HALE (High Altitude Long Endurance) UAVs and HAPS (High Altitude Pseudo-Satellites) are massive aircraft, often with wingspans as large as a Boeing 747, that rely on solar power to remain aloft for multiple weeks, or even months, at a time. The stratosphere, at an altitude of 20 kilometers (60,000 feet), poses unique engineering challenges to aircraft due to its harsh conditions. For these innovative aircraft to fly successfully, they require disruptive technologies such as new types of sensors, batteries, materials, software, and wing designs. Until now, solar technology designed specifically to meet the unique needs of these aircraft did not exist. Recently, however, GSHK announced its new solar product.
GSHK has a history of world-class innovation with its world record-breaking solar technology, designed to power autonomous systems. Its Gallium Solar for UAVs technology is high efficiency, lightweight, and flexible. It extends endurance and range by providing more power to batteries and can also power additional payload. This solar technology can be simply applied to aircraft surfaces. GSHK Solar for UAVs is designed specifically to power stratospheric flight.
UAVs and HAPS are an important new aircraft category and can include airplanes, airships, and/or balloons that are designed to fly at altitudes of 20 kilometers (60,000 feet) for extended periods of time. In addition to being used for a variety of communications (such as cell phone connectivity and others), these aircraft can be used for intelligence, surveillance, and reconnaissance (ISR), search and rescue, border patrol, mapping, and many other applications. Solar power is critical for these aircraft, particularly because the objective is to fly for years without refueling.

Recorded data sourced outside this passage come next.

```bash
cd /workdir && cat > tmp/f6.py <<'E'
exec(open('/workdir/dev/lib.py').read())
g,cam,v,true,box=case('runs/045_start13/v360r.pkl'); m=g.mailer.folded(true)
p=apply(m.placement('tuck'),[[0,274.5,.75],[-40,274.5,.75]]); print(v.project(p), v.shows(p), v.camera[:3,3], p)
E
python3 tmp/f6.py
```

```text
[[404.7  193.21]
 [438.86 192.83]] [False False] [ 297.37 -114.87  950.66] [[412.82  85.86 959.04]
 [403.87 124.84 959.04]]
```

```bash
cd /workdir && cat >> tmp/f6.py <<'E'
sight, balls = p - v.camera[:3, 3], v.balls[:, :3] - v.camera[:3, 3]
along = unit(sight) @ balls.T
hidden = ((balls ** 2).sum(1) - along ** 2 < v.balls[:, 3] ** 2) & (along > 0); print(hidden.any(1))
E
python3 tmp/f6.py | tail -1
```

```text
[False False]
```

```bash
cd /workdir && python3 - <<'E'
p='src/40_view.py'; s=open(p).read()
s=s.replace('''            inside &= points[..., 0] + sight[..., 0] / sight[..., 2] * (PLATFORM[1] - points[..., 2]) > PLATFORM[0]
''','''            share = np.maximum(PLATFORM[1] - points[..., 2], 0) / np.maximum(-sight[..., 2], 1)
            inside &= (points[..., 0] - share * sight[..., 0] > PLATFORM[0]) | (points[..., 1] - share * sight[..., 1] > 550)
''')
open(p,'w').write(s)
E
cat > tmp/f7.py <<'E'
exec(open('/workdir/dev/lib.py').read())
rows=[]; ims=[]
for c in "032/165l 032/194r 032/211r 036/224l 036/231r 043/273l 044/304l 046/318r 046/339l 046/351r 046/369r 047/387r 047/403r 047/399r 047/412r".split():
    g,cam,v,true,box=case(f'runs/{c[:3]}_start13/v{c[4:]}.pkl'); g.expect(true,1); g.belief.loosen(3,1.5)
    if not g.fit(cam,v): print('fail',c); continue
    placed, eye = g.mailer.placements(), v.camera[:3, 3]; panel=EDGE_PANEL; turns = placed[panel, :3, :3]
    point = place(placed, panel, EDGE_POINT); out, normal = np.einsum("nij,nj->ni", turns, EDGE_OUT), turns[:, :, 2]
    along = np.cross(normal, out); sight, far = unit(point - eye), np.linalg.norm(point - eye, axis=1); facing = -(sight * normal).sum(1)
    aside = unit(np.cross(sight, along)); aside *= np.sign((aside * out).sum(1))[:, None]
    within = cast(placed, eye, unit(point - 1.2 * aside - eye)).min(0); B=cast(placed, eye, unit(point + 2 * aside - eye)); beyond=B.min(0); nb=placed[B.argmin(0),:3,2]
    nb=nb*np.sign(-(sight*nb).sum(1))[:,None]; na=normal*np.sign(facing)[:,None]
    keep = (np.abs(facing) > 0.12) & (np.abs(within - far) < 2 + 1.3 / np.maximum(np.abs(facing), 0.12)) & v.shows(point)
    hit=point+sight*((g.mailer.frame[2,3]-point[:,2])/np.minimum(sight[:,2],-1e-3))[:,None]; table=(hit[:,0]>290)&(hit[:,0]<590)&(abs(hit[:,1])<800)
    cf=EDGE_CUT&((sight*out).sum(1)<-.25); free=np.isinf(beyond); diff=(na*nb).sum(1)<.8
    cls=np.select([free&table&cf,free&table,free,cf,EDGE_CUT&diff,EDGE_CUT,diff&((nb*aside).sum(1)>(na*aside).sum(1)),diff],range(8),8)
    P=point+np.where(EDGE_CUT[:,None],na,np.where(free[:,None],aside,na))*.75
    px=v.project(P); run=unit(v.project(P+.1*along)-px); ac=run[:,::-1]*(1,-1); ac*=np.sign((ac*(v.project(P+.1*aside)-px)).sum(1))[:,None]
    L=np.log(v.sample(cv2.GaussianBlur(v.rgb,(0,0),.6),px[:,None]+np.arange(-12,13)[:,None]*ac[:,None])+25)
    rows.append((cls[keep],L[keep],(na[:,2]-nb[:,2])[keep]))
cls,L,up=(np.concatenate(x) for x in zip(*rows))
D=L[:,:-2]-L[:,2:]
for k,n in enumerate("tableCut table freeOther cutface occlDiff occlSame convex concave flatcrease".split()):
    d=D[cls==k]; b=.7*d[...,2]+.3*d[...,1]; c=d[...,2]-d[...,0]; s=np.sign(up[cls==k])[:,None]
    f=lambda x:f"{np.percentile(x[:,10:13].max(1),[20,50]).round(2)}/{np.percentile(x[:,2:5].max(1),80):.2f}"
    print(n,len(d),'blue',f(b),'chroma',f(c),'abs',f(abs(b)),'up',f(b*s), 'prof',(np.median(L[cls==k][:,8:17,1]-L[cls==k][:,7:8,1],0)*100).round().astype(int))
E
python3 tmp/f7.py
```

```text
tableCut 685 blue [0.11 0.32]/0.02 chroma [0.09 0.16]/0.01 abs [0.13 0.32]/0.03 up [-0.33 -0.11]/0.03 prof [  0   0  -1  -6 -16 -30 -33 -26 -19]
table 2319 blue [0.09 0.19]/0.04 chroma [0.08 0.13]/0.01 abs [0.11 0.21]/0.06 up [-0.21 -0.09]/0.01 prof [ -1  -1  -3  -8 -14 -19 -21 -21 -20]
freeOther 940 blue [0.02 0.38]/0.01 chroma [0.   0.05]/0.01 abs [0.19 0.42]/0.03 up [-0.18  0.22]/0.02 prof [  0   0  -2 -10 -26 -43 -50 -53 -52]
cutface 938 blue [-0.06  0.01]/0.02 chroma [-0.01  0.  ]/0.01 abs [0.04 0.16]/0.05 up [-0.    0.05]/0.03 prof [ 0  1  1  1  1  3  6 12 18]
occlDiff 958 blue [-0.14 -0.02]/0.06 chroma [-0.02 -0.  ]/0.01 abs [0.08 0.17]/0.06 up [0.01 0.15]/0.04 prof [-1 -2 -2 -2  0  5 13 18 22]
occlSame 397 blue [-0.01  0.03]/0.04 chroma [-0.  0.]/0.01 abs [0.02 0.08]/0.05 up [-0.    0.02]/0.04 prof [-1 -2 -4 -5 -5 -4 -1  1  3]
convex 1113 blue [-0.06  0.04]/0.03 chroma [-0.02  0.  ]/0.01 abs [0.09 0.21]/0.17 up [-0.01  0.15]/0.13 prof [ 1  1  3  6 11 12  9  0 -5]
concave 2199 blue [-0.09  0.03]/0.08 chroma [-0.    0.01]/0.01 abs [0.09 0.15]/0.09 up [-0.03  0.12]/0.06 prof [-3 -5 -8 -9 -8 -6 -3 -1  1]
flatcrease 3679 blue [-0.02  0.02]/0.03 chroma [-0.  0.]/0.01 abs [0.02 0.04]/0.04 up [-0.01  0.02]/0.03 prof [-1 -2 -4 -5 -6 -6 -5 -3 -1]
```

Flight at this altitude demands solar technology that is different from the type used in terrestrial installations or space. For example, at 60,000 feet, ultraviolet radiation from the sun is more intense than on the earth’s surface. Unlike in space with zero gravity, the generation of lift is important for stratospheric vehicles. In order to allow the aircraft to carry a useful payload and enough batteries for night flight, the solar technology used must be extremely light-weight. In contrast to both terrestrial and space applications, at 60,000 feet, mechanical stresses during flight can be very tough on the aircraft surface and solar panels, so the solar material must be flexible and durable.